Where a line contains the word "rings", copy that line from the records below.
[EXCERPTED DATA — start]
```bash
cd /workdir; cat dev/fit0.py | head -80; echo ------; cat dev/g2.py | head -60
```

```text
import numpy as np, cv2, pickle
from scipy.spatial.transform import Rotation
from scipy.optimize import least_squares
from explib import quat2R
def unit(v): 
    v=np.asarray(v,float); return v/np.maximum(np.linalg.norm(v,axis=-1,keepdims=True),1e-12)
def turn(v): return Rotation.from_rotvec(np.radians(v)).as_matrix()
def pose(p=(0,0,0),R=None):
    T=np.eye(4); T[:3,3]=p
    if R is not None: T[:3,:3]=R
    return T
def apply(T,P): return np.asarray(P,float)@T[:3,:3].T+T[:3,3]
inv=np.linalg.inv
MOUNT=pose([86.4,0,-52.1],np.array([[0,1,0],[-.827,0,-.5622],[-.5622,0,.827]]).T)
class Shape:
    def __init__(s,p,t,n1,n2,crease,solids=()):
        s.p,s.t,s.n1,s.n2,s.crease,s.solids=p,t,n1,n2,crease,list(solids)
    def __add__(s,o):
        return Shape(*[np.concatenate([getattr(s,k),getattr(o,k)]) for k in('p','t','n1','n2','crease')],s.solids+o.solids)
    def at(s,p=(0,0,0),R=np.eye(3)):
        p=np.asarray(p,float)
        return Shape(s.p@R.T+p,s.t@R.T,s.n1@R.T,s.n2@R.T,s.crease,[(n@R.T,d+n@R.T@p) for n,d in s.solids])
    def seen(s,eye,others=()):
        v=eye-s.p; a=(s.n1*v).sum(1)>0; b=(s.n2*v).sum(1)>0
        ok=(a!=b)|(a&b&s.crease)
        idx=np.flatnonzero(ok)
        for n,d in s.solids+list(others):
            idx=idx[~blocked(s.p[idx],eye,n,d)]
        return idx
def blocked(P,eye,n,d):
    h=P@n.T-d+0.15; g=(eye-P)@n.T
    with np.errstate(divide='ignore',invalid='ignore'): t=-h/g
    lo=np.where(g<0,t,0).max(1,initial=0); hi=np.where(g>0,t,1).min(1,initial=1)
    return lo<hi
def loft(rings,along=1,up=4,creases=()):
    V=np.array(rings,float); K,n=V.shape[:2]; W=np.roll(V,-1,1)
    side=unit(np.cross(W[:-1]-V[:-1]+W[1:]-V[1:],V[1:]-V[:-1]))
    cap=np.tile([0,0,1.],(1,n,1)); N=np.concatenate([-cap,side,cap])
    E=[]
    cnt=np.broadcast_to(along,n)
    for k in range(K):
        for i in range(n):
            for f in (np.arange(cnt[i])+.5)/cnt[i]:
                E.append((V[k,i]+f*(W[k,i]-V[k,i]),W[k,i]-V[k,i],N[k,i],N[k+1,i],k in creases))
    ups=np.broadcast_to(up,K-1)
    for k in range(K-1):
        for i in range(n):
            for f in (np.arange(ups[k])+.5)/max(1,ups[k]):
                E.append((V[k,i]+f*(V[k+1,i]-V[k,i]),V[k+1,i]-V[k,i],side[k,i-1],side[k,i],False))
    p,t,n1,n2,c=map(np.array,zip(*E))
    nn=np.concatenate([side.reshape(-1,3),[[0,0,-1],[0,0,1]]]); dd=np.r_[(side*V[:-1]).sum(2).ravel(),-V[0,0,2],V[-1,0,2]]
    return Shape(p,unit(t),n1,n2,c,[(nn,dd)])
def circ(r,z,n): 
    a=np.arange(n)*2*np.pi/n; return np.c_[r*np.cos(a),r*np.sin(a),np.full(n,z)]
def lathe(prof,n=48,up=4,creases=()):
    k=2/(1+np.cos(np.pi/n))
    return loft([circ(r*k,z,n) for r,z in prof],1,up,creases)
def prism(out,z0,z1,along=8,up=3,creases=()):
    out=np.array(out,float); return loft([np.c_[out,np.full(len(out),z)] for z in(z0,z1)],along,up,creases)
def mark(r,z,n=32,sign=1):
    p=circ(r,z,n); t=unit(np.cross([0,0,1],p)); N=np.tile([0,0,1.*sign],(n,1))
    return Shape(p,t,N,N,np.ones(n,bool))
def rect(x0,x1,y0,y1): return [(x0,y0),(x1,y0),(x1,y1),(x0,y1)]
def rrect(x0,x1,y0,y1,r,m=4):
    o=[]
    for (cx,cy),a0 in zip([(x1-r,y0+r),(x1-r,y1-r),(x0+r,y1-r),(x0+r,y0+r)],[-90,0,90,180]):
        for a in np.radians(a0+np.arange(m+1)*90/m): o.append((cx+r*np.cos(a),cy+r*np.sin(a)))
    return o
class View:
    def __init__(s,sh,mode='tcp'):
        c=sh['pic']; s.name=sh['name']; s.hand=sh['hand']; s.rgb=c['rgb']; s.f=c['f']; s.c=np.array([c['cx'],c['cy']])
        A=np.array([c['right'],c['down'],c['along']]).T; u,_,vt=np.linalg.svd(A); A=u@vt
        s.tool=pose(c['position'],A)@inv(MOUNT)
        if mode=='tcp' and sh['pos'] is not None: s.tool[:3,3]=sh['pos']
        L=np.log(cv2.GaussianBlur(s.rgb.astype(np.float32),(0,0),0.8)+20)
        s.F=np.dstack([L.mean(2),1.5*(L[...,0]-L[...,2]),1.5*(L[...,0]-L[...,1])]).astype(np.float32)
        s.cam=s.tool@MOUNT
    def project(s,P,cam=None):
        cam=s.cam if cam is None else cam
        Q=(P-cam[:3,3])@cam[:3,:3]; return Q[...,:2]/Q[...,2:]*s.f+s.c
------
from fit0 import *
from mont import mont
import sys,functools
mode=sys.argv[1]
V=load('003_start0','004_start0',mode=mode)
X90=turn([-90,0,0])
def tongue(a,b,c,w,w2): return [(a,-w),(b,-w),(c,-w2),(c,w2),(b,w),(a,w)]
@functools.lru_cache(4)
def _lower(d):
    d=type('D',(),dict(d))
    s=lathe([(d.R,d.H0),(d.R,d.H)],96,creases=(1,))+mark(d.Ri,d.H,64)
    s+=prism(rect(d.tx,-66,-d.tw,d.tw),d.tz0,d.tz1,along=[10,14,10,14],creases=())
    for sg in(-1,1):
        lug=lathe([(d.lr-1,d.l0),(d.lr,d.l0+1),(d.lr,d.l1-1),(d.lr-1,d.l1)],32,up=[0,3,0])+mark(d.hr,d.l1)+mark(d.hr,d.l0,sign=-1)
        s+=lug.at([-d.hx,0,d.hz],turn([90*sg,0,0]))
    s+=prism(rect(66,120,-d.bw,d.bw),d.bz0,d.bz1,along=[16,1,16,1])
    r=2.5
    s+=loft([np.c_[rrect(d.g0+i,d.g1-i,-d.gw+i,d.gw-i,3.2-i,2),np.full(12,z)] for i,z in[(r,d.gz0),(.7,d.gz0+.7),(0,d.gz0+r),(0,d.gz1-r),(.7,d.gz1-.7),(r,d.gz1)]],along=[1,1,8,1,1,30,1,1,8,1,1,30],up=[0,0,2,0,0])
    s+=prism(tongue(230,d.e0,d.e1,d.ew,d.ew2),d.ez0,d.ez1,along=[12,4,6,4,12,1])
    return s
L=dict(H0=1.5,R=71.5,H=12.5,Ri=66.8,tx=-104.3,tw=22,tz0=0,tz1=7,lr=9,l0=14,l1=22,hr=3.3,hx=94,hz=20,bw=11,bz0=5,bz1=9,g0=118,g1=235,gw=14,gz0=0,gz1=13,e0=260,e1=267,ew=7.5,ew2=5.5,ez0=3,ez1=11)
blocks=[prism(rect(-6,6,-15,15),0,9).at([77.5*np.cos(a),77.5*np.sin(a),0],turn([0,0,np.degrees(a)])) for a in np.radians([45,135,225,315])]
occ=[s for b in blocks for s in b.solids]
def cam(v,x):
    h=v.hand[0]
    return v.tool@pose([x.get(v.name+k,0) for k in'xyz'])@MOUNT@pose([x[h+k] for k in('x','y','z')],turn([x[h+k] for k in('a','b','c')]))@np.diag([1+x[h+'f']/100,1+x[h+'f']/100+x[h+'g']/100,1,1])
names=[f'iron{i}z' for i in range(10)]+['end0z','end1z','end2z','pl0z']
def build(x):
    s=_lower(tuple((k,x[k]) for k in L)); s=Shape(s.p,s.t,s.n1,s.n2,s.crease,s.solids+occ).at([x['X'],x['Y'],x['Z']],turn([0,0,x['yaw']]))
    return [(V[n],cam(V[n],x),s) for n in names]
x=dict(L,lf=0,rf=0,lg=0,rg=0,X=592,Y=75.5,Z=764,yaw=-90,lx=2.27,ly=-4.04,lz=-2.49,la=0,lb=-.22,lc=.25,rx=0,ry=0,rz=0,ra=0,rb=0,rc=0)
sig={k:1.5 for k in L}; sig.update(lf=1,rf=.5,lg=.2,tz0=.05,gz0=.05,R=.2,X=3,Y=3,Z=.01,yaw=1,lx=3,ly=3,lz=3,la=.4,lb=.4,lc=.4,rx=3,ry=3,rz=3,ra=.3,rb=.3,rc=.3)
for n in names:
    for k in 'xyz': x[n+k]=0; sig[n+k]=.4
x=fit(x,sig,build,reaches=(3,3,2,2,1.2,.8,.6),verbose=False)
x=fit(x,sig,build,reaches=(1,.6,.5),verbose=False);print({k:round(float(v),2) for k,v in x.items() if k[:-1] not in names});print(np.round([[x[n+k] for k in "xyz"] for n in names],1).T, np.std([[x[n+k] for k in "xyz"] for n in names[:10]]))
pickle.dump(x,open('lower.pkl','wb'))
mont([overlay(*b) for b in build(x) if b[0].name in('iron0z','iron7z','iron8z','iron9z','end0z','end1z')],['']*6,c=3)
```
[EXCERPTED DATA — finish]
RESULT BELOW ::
def loft(rings,along=1,up=4,creases=()):
    V=np.array(rings,float); K,n=V.shape[:2]; W=np.roll(V,-1,1)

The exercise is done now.